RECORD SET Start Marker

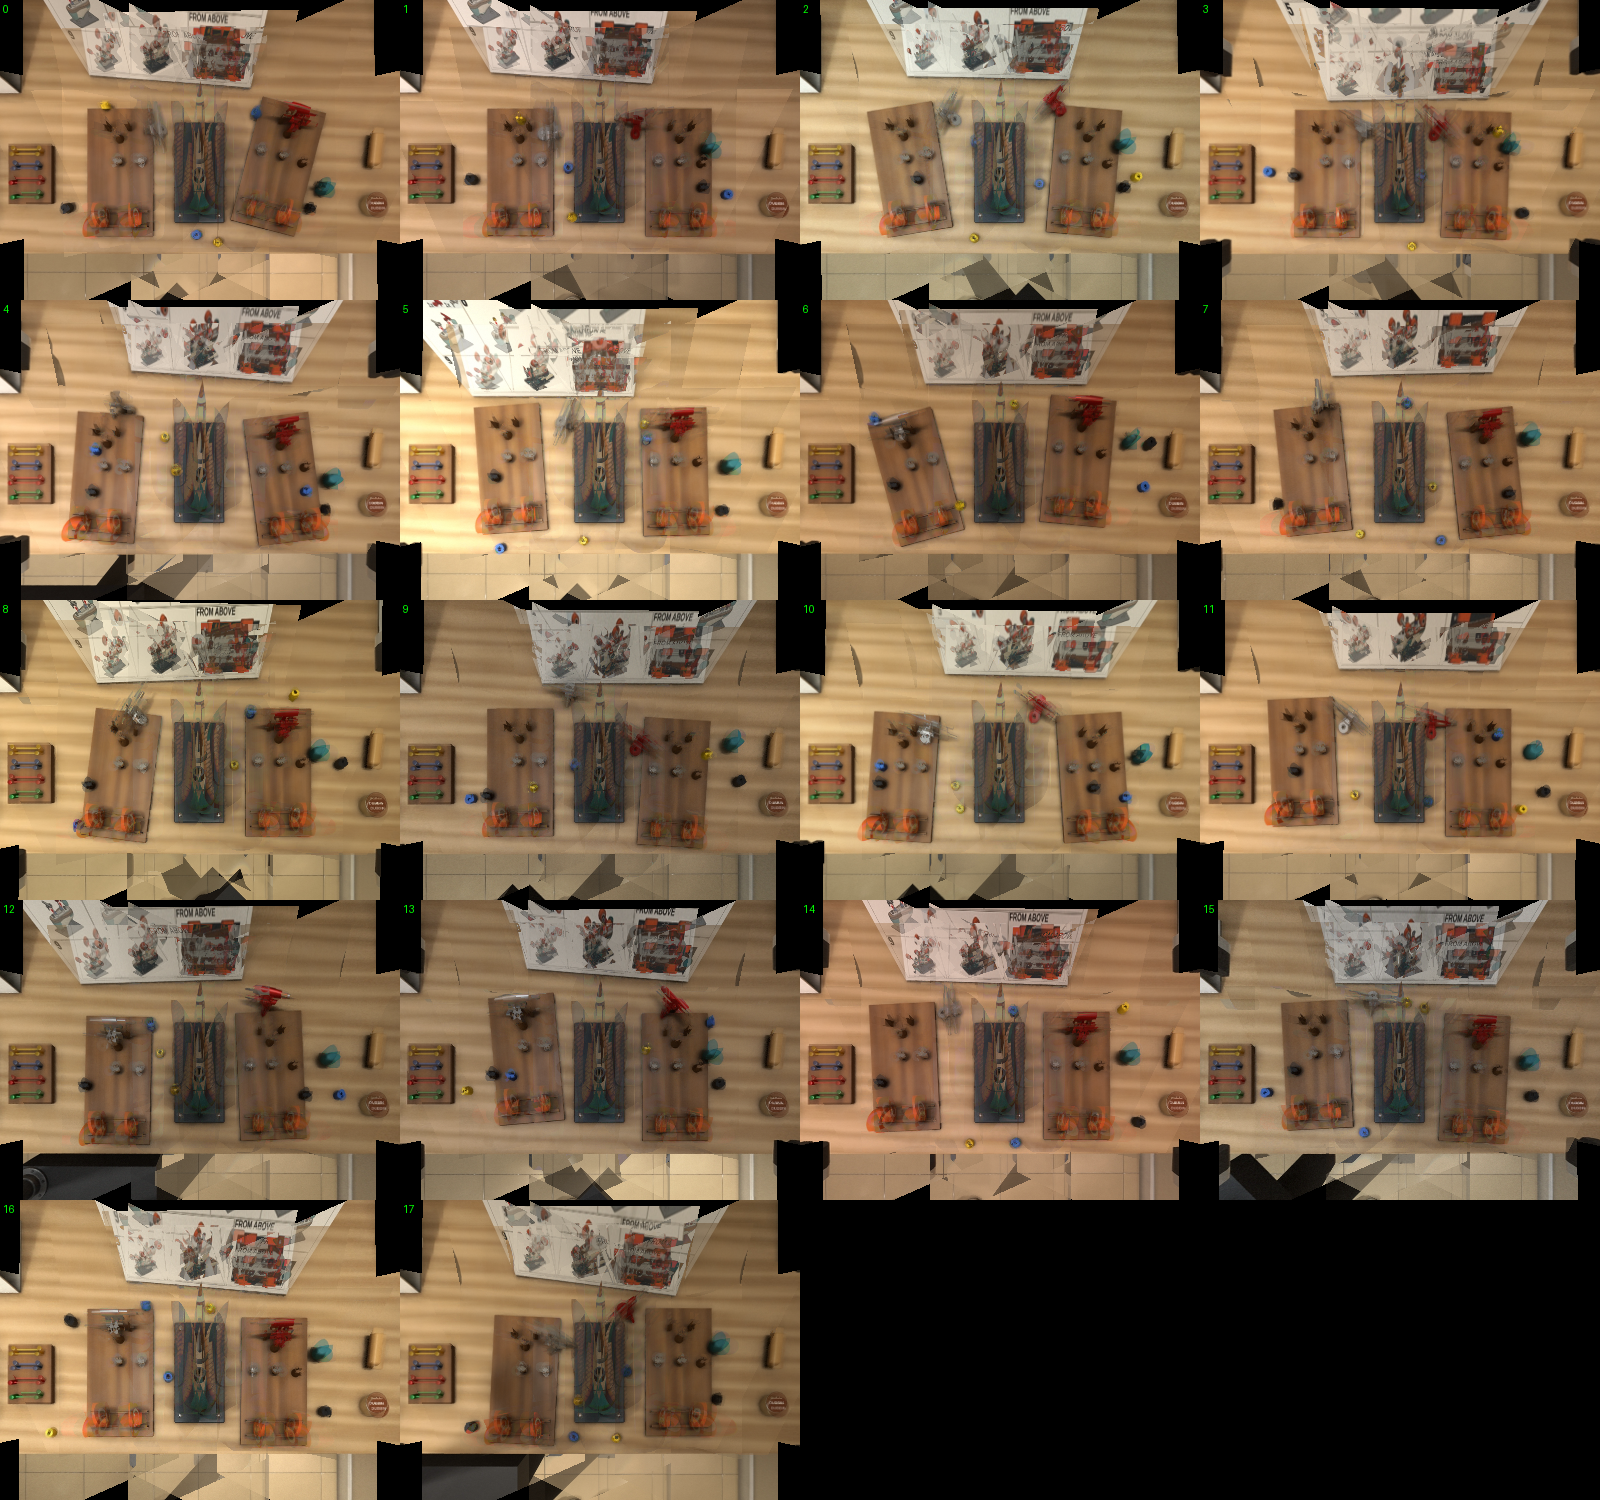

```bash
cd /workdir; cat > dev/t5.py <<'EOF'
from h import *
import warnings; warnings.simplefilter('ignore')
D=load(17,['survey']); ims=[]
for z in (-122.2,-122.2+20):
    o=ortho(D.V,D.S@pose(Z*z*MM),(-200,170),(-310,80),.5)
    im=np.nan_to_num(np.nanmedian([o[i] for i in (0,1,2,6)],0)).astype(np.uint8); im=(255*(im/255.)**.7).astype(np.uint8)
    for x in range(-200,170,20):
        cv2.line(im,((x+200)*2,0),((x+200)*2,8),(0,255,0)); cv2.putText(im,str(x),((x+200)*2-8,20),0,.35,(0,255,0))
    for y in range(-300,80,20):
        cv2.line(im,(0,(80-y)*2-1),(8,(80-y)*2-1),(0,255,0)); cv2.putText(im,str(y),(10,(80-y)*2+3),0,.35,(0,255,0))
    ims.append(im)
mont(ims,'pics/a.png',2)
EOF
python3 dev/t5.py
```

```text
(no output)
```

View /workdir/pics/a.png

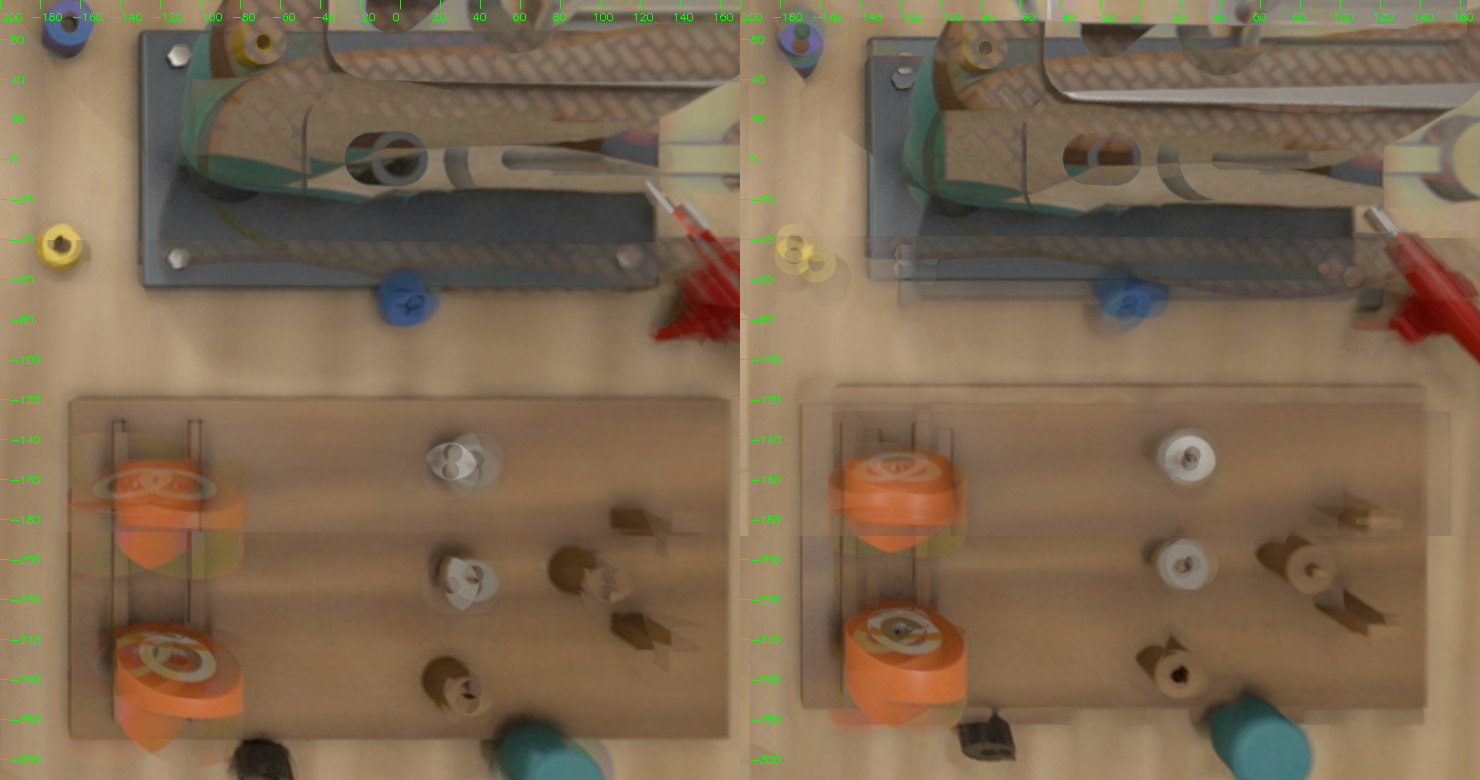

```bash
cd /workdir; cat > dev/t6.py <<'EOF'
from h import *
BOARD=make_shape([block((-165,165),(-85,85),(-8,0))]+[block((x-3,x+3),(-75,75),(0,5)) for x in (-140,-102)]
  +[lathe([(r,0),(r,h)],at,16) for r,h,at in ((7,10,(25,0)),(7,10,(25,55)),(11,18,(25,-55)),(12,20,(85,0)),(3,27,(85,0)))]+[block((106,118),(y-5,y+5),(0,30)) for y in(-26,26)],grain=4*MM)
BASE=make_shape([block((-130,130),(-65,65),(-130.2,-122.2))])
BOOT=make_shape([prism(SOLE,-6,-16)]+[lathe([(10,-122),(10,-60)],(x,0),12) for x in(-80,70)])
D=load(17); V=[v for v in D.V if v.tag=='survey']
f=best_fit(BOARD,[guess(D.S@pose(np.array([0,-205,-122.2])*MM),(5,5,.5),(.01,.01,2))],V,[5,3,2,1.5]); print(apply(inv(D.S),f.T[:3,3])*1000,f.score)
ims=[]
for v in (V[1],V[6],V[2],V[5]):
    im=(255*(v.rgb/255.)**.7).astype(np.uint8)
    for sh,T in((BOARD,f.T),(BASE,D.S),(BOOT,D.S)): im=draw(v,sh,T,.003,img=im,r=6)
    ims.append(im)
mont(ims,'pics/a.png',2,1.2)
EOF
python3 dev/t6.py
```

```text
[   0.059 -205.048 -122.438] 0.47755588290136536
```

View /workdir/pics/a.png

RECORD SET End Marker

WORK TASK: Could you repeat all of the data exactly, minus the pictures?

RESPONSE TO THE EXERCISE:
```bash
cd /workdir; cat > dev/t5.py <<'EOF'
from h import *
import warnings; warnings.simplefilter('ignore')
D=load(17,['survey']); ims=[]
for z in (-122.2,-122.2+20):
    o=ortho(D.V,D.S@pose(Z*z*MM),(-200,170),(-310,80),.5)
    im=np.nan_to_num(np.nanmedian([o[i] for i in (0,1,2,6)],0)).astype(np.uint8); im=(255*(im/255.)**.7).astype(np.uint8)
    for x in range(-200,170,20):
        cv2.line(im,((x+200)*2,0),((x+200)*2,8),(0,255,0)); cv2.putText(im,str(x),((x+200)*2-8,20),0,.35,(0,255,0))
    for y in range(-300,80,20):
        cv2.line(im,(0,(80-y)*2-1),(8,(80-y)*2-1),(0,255,0)); cv2.putText(im,str(y),(10,(80-y)*2+3),0,.35,(0,255,0))
    ims.append(im)
mont(ims,'pics/a.png',2)
EOF
python3 dev/t5.py
```

```text
(no output)
```

View /workdir/pics/a.png


```bash
cd /workdir; cat > dev/t6.py <<'EOF'
from h import *
BOARD=make_shape([block((-165,165),(-85,85),(-8,0))]+[block((x-3,x+3),(-75,75),(0,5)) for x in (-140,-102)]
  +[lathe([(r,0),(r,h)],at,16) for r,h,at in ((7,10,(25,0)),(7,10,(25,55)),(11,18,(25,-55)),(12,20,(85,0)),(3,27,(85,0)))]+[block((106,118),(y-5,y+5),(0,30)) for y in(-26,26)],grain=4*MM)
BASE=make_shape([block((-130,130),(-65,65),(-130.2,-122.2))])
BOOT=make_shape([prism(SOLE,-6,-16)]+[lathe([(10,-122),(10,-60)],(x,0),12) for x in(-80,70)])
D=load(17); V=[v for v in D.V if v.tag=='survey']
f=best_fit(BOARD,[guess(D.S@pose(np.array([0,-205,-122.2])*MM),(5,5,.5),(.01,.01,2))],V,[5,3,2,1.5]); print(apply(inv(D.S),f.T[:3,3])*1000,f.score)
ims=[]
for v in (V[1],V[6],V[2],V[5]):
    im=(255*(v.rgb/255.)**.7).astype(np.uint8)
    for sh,T in((BOARD,f.T),(BASE,D.S),(BOOT,D.S)): im=draw(v,sh,T,.003,img=im,r=6)
    ims.append(im)
mont(ims,'pics/a.png',2,1.2)
EOF
python3 dev/t6.py
```

```text
[   0.059 -205.048 -122.438] 0.47755588290136536
```

View /workdir/pics/a.png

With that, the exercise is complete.